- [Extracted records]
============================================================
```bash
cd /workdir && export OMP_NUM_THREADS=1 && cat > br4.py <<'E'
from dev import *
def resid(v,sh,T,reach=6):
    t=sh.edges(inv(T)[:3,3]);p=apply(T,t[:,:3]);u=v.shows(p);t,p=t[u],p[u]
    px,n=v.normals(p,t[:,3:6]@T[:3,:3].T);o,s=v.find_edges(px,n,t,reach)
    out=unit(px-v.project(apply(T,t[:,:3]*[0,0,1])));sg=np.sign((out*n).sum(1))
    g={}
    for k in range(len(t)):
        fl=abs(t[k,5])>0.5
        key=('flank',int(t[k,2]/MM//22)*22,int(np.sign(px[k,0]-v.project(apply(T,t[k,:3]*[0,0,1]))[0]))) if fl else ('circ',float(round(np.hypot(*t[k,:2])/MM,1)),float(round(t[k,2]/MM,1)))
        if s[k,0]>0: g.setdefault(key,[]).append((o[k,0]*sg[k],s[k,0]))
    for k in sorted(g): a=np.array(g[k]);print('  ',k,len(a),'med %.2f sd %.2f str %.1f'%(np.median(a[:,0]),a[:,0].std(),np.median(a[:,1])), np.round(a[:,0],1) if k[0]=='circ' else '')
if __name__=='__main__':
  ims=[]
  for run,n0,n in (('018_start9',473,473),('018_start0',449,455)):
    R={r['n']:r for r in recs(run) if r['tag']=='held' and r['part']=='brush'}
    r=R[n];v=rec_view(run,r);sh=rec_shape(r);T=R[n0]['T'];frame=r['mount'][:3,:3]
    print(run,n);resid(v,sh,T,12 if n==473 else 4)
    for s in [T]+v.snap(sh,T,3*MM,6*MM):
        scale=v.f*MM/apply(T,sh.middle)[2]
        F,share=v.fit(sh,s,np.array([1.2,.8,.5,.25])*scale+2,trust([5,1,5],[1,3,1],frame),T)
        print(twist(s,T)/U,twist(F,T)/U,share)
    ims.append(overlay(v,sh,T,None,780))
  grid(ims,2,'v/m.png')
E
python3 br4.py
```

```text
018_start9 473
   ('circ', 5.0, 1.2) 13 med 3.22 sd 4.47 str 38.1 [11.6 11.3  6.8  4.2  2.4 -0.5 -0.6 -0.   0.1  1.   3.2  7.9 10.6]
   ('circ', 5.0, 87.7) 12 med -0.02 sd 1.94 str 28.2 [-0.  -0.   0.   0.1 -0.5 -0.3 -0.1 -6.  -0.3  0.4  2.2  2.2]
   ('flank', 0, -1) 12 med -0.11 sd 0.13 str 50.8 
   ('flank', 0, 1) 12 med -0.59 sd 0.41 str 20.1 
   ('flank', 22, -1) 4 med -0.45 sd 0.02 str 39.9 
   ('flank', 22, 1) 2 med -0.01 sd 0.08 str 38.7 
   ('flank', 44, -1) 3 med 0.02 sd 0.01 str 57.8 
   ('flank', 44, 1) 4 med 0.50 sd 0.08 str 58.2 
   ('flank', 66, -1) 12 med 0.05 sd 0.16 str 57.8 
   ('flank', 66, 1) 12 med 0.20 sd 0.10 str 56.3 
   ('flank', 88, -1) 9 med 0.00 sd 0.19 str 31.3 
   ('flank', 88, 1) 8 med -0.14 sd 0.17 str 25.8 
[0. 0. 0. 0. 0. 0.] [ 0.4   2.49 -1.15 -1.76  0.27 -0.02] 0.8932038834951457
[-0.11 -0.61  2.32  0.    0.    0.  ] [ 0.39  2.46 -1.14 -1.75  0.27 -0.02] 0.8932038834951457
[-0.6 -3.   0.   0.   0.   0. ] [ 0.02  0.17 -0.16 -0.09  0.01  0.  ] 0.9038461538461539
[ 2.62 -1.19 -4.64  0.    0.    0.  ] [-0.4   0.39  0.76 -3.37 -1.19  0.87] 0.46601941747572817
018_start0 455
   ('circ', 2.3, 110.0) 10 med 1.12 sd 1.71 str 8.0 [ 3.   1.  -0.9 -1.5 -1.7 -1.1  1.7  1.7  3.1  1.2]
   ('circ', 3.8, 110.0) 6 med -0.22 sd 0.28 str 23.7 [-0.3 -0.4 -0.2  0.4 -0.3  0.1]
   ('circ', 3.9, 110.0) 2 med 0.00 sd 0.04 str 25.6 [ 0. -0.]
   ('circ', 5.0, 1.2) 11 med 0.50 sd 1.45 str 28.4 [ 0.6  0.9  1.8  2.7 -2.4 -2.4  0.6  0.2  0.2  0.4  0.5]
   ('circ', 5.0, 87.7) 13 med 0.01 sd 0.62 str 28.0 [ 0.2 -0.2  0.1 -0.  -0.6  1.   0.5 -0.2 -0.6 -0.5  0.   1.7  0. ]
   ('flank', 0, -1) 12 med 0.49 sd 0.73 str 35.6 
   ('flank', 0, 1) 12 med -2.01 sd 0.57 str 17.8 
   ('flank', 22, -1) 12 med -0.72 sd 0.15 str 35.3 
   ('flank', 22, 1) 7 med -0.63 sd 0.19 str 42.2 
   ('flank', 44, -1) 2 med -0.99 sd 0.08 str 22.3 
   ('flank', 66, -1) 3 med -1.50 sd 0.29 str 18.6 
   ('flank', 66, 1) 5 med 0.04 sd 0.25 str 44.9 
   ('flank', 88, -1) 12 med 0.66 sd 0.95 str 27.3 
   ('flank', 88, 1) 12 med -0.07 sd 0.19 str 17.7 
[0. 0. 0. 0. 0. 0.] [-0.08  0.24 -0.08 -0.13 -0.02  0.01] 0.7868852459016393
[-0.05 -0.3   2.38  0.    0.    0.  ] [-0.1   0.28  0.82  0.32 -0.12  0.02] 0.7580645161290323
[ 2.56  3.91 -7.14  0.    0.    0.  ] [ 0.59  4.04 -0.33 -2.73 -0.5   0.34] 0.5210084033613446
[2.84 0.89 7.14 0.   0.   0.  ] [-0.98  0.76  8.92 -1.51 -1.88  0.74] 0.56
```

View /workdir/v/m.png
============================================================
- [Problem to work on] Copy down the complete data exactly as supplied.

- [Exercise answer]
```bash
cd /workdir && export OMP_NUM_THREADS=1 && cat > br4.py <<'E'
from dev import *
def resid(v,sh,T,reach=6):
    t=sh.edges(inv(T)[:3,3]);p=apply(T,t[:,:3]);u=v.shows(p);t,p=t[u],p[u]
    px,n=v.normals(p,t[:,3:6]@T[:3,:3].T);o,s=v.find_edges(px,n,t,reach)
    out=unit(px-v.project(apply(T,t[:,:3]*[0,0,1])));sg=np.sign((out*n).sum(1))
    g={}
    for k in range(len(t)):
        fl=abs(t[k,5])>0.5
        key=('flank',int(t[k,2]/MM//22)*22,int(np.sign(px[k,0]-v.project(apply(T,t[k,:3]*[0,0,1]))[0]))) if fl else ('circ',float(round(np.hypot(*t[k,:2])/MM,1)),float(round(t[k,2]/MM,1)))
        if s[k,0]>0: g.setdefault(key,[]).append((o[k,0]*sg[k],s[k,0]))
    for k in sorted(g): a=np.array(g[k]);print('  ',k,len(a),'med %.2f sd %.2f str %.1f'%(np.median(a[:,0]),a[:,0].std(),np.median(a[:,1])), np.round(a[:,0],1) if k[0]=='circ' else '')
if __name__=='__main__':
  ims=[]
  for run,n0,n in (('018_start9',473,473),('018_start0',449,455)):
    R={r['n']:r for r in recs(run) if r['tag']=='held' and r['part']=='brush'}
    r=R[n];v=rec_view(run,r);sh=rec_shape(r);T=R[n0]['T'];frame=r['mount'][:3,:3]
    print(run,n);resid(v,sh,T,12 if n==473 else 4)
    for s in [T]+v.snap(sh,T,3*MM,6*MM):
        scale=v.f*MM/apply(T,sh.middle)[2]
        F,share=v.fit(sh,s,np.array([1.2,.8,.5,.25])*scale+2,trust([5,1,5],[1,3,1],frame),T)
        print(twist(s,T)/U,twist(F,T)/U,share)
    ims.append(overlay(v,sh,T,None,780))
  grid(ims,2,'v/m.png')
E
python3 br4.py
```

```text
018_start9 473
   ('circ', 5.0, 1.2) 13 med 3.22 sd 4.47 str 38.1 [11.6 11.3  6.8  4.2  2.4 -0.5 -0.6 -0.   0.1  1.   3.2  7.9 10.6]
   ('circ', 5.0, 87.7) 12 med -0.02 sd 1.94 str 28.2 [-0.  -0.   0.   0.1 -0.5 -0.3 -0.1 -6.  -0.3  0.4  2.2  2.2]
   ('flank', 0, -1) 12 med -0.11 sd 0.13 str 50.8 
   ('flank', 0, 1) 12 med -0.59 sd 0.41 str 20.1 
   ('flank', 22, -1) 4 med -0.45 sd 0.02 str 39.9 
   ('flank', 22, 1) 2 med -0.01 sd 0.08 str 38.7 
   ('flank', 44, -1) 3 med 0.02 sd 0.01 str 57.8 
   ('flank', 44, 1) 4 med 0.50 sd 0.08 str 58.2 
   ('flank', 66, -1) 12 med 0.05 sd 0.16 str 57.8 
   ('flank', 66, 1) 12 med 0.20 sd 0.10 str 56.3 
   ('flank', 88, -1) 9 med 0.00 sd 0.19 str 31.3 
   ('flank', 88, 1) 8 med -0.14 sd 0.17 str 25.8 
[0. 0. 0. 0. 0. 0.] [ 0.4   2.49 -1.15 -1.76  0.27 -0.02] 0.8932038834951457
[-0.11 -0.61  2.32  0.    0.    0.  ] [ 0.39  2.46 -1.14 -1.75  0.27 -0.02] 0.8932038834951457
[-0.6 -3.   0.   0.   0.   0. ] [ 0.02  0.17 -0.16 -0.09  0.01  0.  ] 0.9038461538461539
[ 2.62 -1.19 -4.64  0.    0.    0.  ] [-0.4   0.39  0.76 -3.37 -1.19  0.87] 0.46601941747572817
018_start0 455
   ('circ', 2.3, 110.0) 10 med 1.12 sd 1.71 str 8.0 [ 3.   1.  -0.9 -1.5 -1.7 -1.1  1.7  1.7  3.1  1.2]
   ('circ', 3.8, 110.0) 6 med -0.22 sd 0.28 str 23.7 [-0.3 -0.4 -0.2  0.4 -0.3  0.1]
   ('circ', 3.9, 110.0) 2 med 0.00 sd 0.04 str 25.6 [ 0. -0.]
   ('circ', 5.0, 1.2) 11 med 0.50 sd 1.45 str 28.4 [ 0.6  0.9  1.8  2.7 -2.4 -2.4  0.6  0.2  0.2  0.4  0.5]
   ('circ', 5.0, 87.7) 13 med 0.01 sd 0.62 str 28.0 [ 0.2 -0.2  0.1 -0.  -0.6  1.   0.5 -0.2 -0.6 -0.5  0.   1.7  0. ]
   ('flank', 0, -1) 12 med 0.49 sd 0.73 str 35.6 
   ('flank', 0, 1) 12 med -2.01 sd 0.57 str 17.8 
   ('flank', 22, -1) 12 med -0.72 sd 0.15 str 35.3 
   ('flank', 22, 1) 7 med -0.63 sd 0.19 str 42.2 
   ('flank', 44, -1) 2 med -0.99 sd 0.08 str 22.3 
   ('flank', 66, -1) 3 med -1.50 sd 0.29 str 18.6 
   ('flank', 66, 1) 5 med 0.04 sd 0.25 str 44.9 
   ('flank', 88, -1) 12 med 0.66 sd 0.95 str 27.3 
   ('flank', 88, 1) 12 med -0.07 sd 0.19 str 17.7 
[0. 0. 0. 0. 0. 0.] [-0.08  0.24 -0.08 -0.13 -0.02  0.01] 0.7868852459016393
[-0.05 -0.3   2.38  0.    0.    0.  ] [-0.1   0.28  0.82  0.32 -0.12  0.02] 0.7580645161290323
[ 2.56  3.91 -7.14  0.    0.    0.  ] [ 0.59  4.04 -0.33 -2.73 -0.5   0.34] 0.5210084033613446
[2.84 0.89 7.14 0.   0.   0.  ] [-0.98  0.76  8.92 -1.51 -1.88  0.74] 0.56
```

View /workdir/v/m.png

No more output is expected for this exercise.